2011-04-01-altan-immigratiI fatti hanno la testa dura e non hanno appartenenza politica: i dati dell’ultimo rapporto sull’immigrazione realizzato dalla Provincia di Mantova delineano una situazione complessa, ma ben diversa dai proclami di “invasione” che i soliti ciarlatani della politica lanciano da mesi per raccattare due voti e diffondere la guerra tra poveri.
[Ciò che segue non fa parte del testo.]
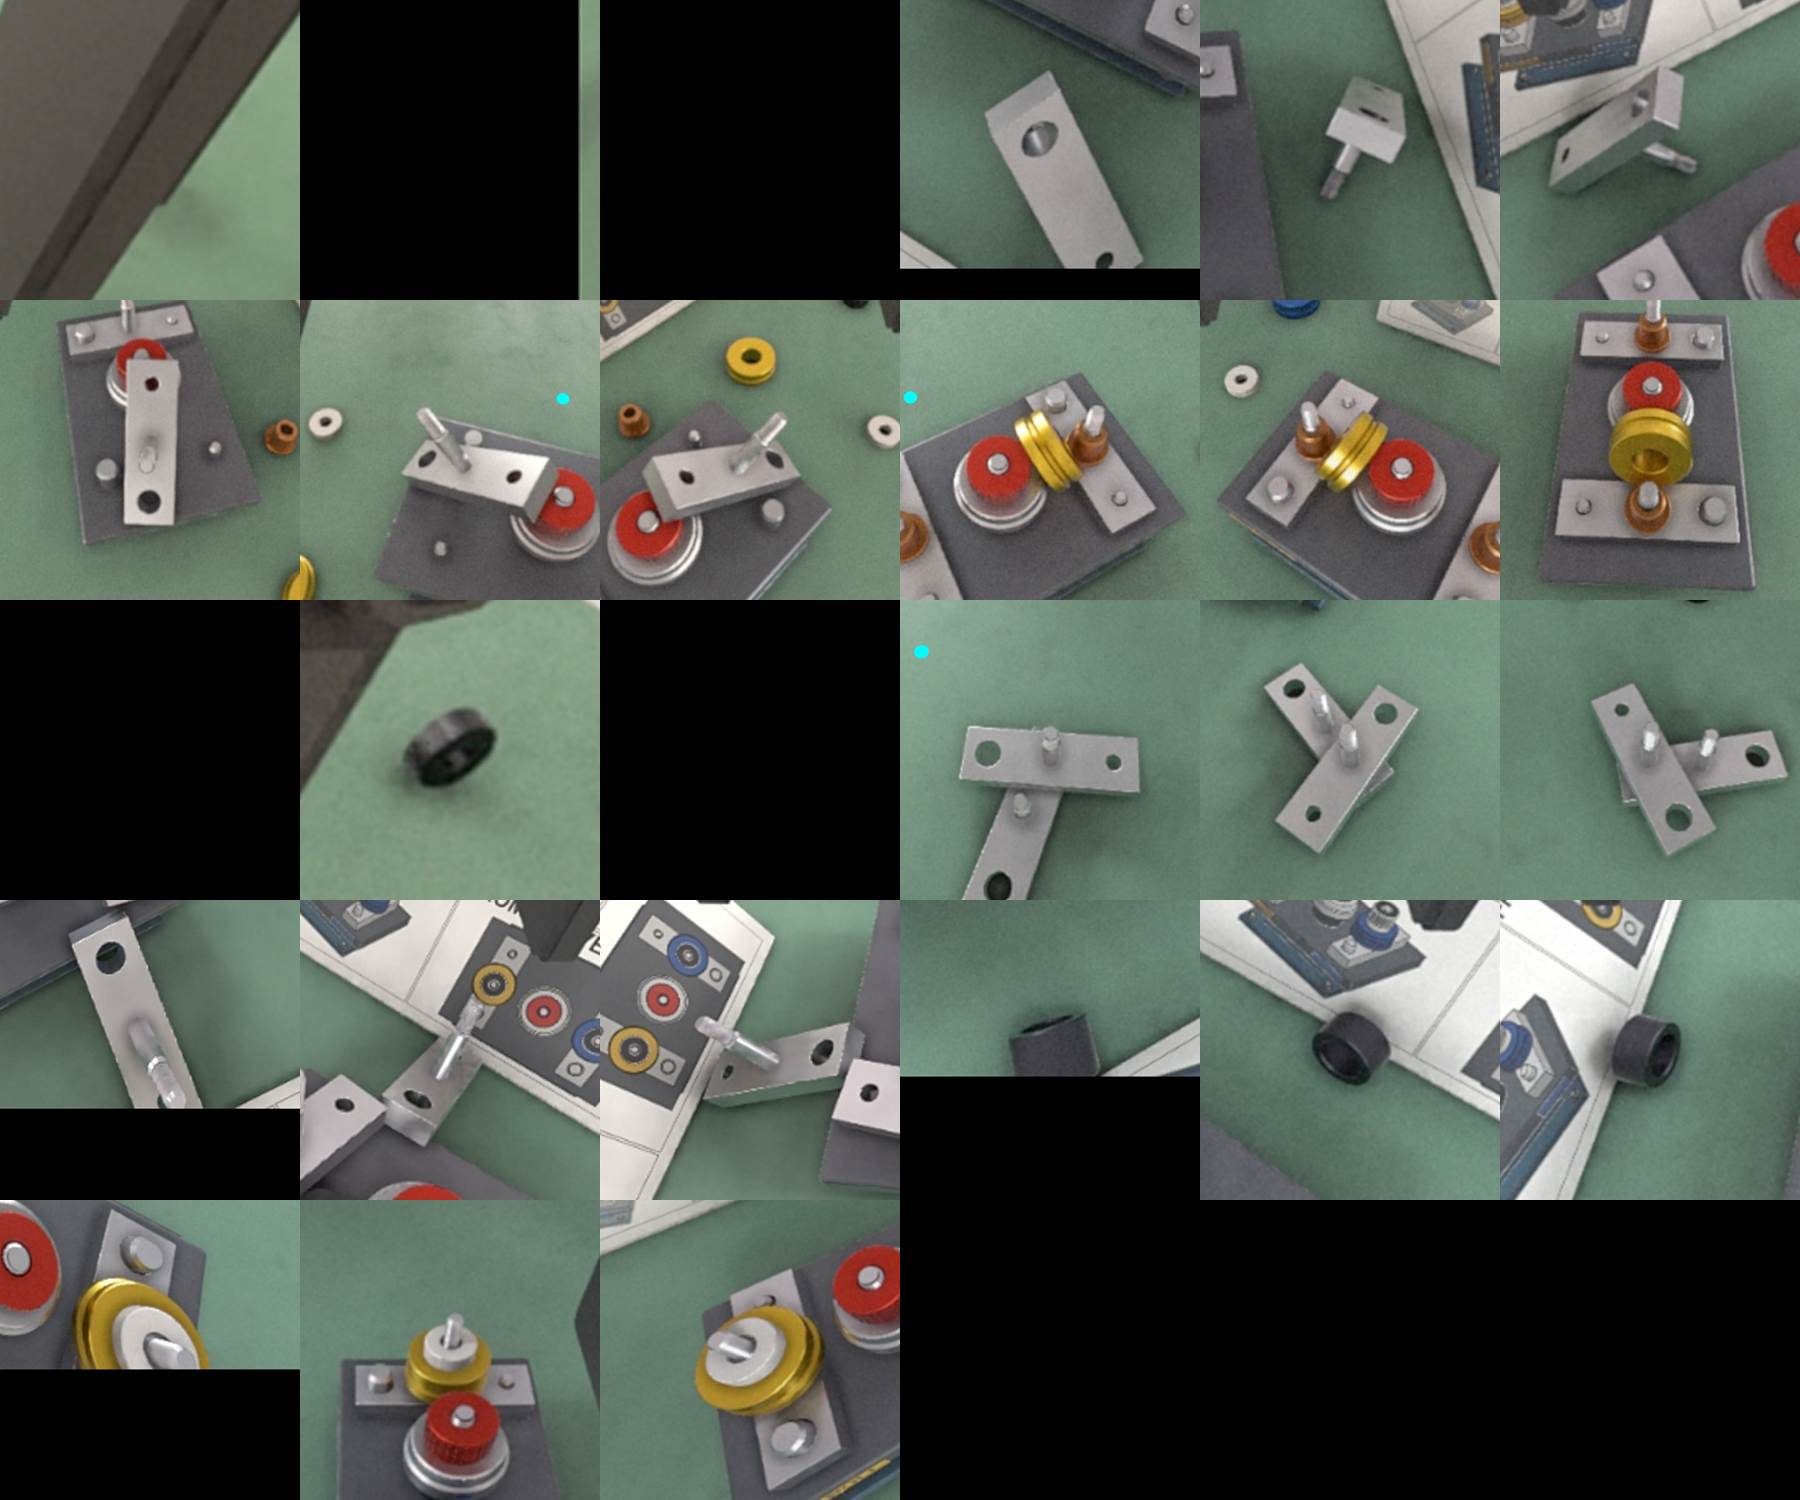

Il primo dato che colpisce è la diminuzione del numero complessivo dei migranti e, insieme ad esso, il numero di coloro che si trovano in condizione di clandestinità. Facendo i conti c’è chi si basa sulla irregolarità dello 0,9% della popolazione totale per portare avanti la propria campagna elettorale.
L’82% degli stranieri sul territorio mantovano ha un lavoro: come per i lavoratori italiani, la crisi economica e le pessime riforme hanno portato ad una forte precarizzazione dei rapporti di lavoro che ha squalificato anche i migliori contratti a tempo indeterminato.
Pochi giorni fa siamo tornati pubblicamente sul tema casa: riteniamo folle voler fare divisioni tra chi ha diritto o meno ad una casa proprio quando ci sono migliaia di case sfitte sul mercato e centinaia di alloggi pubblici da riqualificare per rispondere all’emergenza abitativa. Il rapporto provinciale informa inoltre che è in aumento l’acquisto di una casa di proprietà da parte di nuclei famigliari immigrati e diminuisce drasticamente il fenomeno del famoso “vivono in 10 in una casa” .
Per chi, infine, blatera continuamente di “invasione islamica” deve essere sconcertante il fatto che il grosso provenga dall’Est-Europa o dal continente asiatico e che solo 4 su 10 degli immigrati sul territorio mantovano sia di religione musulmana.

In questo panorama sociale non mancano di certo problemi oggettivi legati all’inclusione e, per chi rimane ai margini, l’avvicinamento al mondo della criminalità, causati anche da una gestione politica improvvisata e spesso ideologica del fenomeno. Quello che è chiaro è che queste problematiche non si risolveranno certo dall’oggi al domani o con facili slogan.

Per questo, insieme alla crisi, dobbiamo combattere anche chi alimenta la guerra tra poveri: ogni giorno politici da strapazzo indicano dei “nemici” da combattere, mentre da dietro banchieri, grandi imprenditori e speculatori ci scippano soldi, lavoro, sanità, istruzione, ambiente e la nostra stessa dignità senza guardare al colore della pelle. Ci sono lingue, storie e provenienze diverse, ma ci ritroviamo tutte e tutti nella stessa condizione. Oggi non ci servono proclami di odio, ma la volontà politica di unirsi per costruire una società più giusta e solidale, dove le risorse vengono utilizzate per garantire una vita dignitosa a tutti e non per speculazioni e tangenti.